DAILY SABAH: Dank der Türkei zu neuem Gleichgewicht. Das Abkommen und die neue Gebietsverteilung sind für die Region eine große Chance, freut sich Türkeis regierungsnahe Tageszeitung.

„Aserbaidschan ist der Sieger, die Türkei der Wegbereiter dafür und Russland die dominierende geopolitische Macht. ... Die Türkei lieferte Baku moderne Waffen und strategische Unterstützung, was wesentlich zum Selbstbewusstsein Aserbaidschans und seiner Kampfkraft vor Ort beigetragen hat. Die Bedingungen des Abkommens können der Region nun neue Möglichkeiten eröffnen. Solange die Koordinierung und Zusammenarbeit zwischen Russland und der Türkei fortgesetzt wird, kann die Krise bewältigt werden. Das Waffenstillstandsabkommen bietet die notwendigen Voraussetzungen für eine langfristige und umfassende Lösung des Bergkarabach-Problems auf fairer Basis und im Einklang mit den Interessen der Bevölkerung beider Länder.“

LE TEMPS:Moskau und Ankara dominieren die Weltpolitik.
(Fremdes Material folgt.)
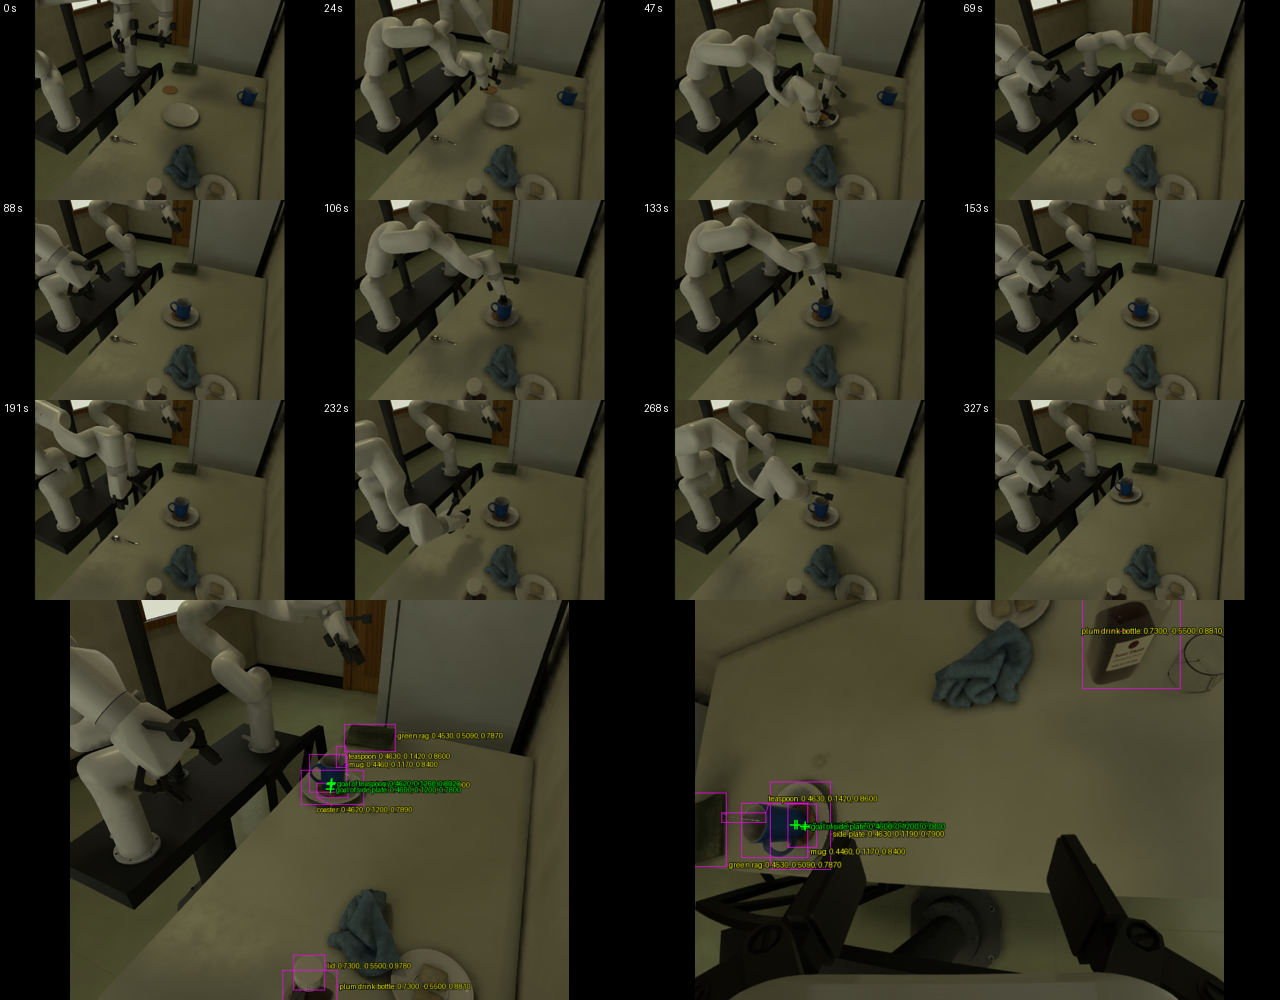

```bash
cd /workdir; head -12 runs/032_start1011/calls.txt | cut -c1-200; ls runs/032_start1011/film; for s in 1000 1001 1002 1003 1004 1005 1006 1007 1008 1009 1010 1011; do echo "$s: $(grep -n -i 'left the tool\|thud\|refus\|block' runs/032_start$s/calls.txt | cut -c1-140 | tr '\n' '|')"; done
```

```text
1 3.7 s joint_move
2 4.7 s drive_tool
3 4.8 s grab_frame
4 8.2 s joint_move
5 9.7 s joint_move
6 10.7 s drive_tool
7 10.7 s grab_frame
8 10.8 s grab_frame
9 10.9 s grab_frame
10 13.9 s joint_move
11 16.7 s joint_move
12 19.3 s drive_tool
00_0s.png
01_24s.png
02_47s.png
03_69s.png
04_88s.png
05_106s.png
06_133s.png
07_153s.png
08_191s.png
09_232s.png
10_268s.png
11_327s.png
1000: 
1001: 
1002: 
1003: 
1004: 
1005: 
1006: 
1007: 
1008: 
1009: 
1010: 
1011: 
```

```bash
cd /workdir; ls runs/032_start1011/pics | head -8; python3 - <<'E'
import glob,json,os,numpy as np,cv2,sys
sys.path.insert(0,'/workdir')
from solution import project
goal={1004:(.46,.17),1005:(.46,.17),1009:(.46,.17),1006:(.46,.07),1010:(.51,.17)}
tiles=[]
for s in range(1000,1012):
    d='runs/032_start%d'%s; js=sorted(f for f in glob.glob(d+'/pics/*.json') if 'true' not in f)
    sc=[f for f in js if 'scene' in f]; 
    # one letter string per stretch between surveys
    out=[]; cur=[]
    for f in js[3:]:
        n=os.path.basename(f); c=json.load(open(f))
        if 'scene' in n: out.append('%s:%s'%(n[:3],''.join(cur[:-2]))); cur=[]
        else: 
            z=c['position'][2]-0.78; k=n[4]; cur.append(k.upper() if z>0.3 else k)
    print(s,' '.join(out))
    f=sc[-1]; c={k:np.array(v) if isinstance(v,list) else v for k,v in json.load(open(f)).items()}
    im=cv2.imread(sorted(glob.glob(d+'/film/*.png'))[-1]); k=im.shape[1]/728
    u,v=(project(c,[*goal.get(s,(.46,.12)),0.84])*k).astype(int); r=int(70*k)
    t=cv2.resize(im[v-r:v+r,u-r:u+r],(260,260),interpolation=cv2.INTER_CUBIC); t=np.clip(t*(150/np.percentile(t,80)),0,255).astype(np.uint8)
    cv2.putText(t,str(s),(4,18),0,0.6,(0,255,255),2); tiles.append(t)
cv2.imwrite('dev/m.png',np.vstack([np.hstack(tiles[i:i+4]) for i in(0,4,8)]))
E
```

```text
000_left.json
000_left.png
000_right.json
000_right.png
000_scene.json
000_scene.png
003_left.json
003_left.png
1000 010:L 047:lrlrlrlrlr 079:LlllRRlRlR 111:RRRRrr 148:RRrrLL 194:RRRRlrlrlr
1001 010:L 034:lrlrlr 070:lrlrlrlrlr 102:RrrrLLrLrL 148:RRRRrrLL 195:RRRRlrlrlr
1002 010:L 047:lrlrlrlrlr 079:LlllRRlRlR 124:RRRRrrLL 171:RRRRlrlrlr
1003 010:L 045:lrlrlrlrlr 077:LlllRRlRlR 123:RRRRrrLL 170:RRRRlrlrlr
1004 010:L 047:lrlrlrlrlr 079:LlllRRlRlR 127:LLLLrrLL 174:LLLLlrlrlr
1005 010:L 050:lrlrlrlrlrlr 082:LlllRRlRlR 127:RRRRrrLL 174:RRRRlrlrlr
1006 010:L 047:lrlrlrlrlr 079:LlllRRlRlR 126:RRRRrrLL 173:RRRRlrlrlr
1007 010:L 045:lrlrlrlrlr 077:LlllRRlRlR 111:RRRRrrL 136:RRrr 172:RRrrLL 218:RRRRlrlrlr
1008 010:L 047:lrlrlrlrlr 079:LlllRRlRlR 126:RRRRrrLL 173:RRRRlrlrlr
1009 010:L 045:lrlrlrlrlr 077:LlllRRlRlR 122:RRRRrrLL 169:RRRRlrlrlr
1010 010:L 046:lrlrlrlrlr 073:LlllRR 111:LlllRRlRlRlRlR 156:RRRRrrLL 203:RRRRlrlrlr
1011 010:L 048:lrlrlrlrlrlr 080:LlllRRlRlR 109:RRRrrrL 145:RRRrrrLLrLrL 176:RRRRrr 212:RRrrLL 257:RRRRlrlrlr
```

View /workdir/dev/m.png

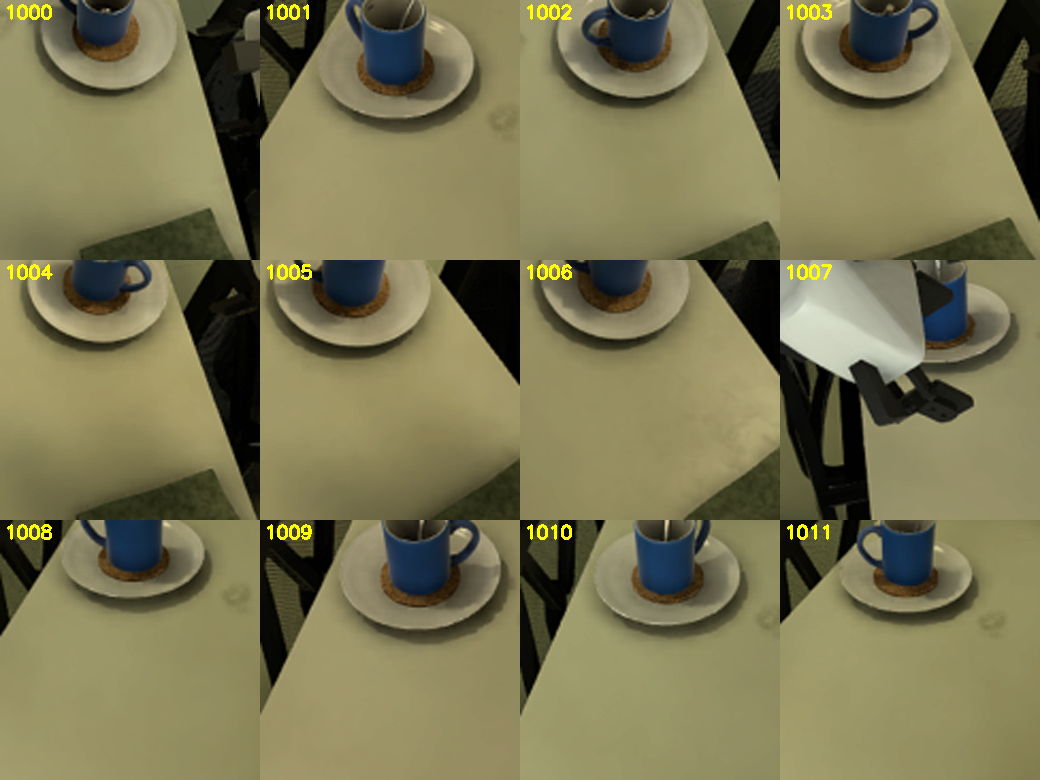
Am Beispiel von Bergkarabach sieht man erneut, wer geopolitisch den globalen Ton angibt, konstatiert die liberale Tageszeitung der Schweiz. 

„Russland und die Türkei sind hier die Sieger und prägen die diplomatische Landschaft von morgen, zulasten des Westens. ... Die beiden Länder sind praktisch unzertrennlich geworden. Zugegebenermaßen stehen sie oft auf entgegengesetzten Seiten. Aber ihre Führer haben eines gemeinsam: ihre zunehmend frontale Ablehnung des Westens. Die Vorgehensweise ist inzwischen erprobt und hat sich bewährt. Moskau und Ankara krallen sich Gebiete, die durch den Rückzug der USA und die Dysfunktionalität Europas aufgegeben wurden; sie nutzen alle verfügbaren Mittel, um sich selbst in den Mittelpunkt des Spiels zu stellen; dann sabotieren sie den ehemals multilateralen Rahmen und ersetzen ihn durch eine maßgeschneiderte diplomatische Struktur.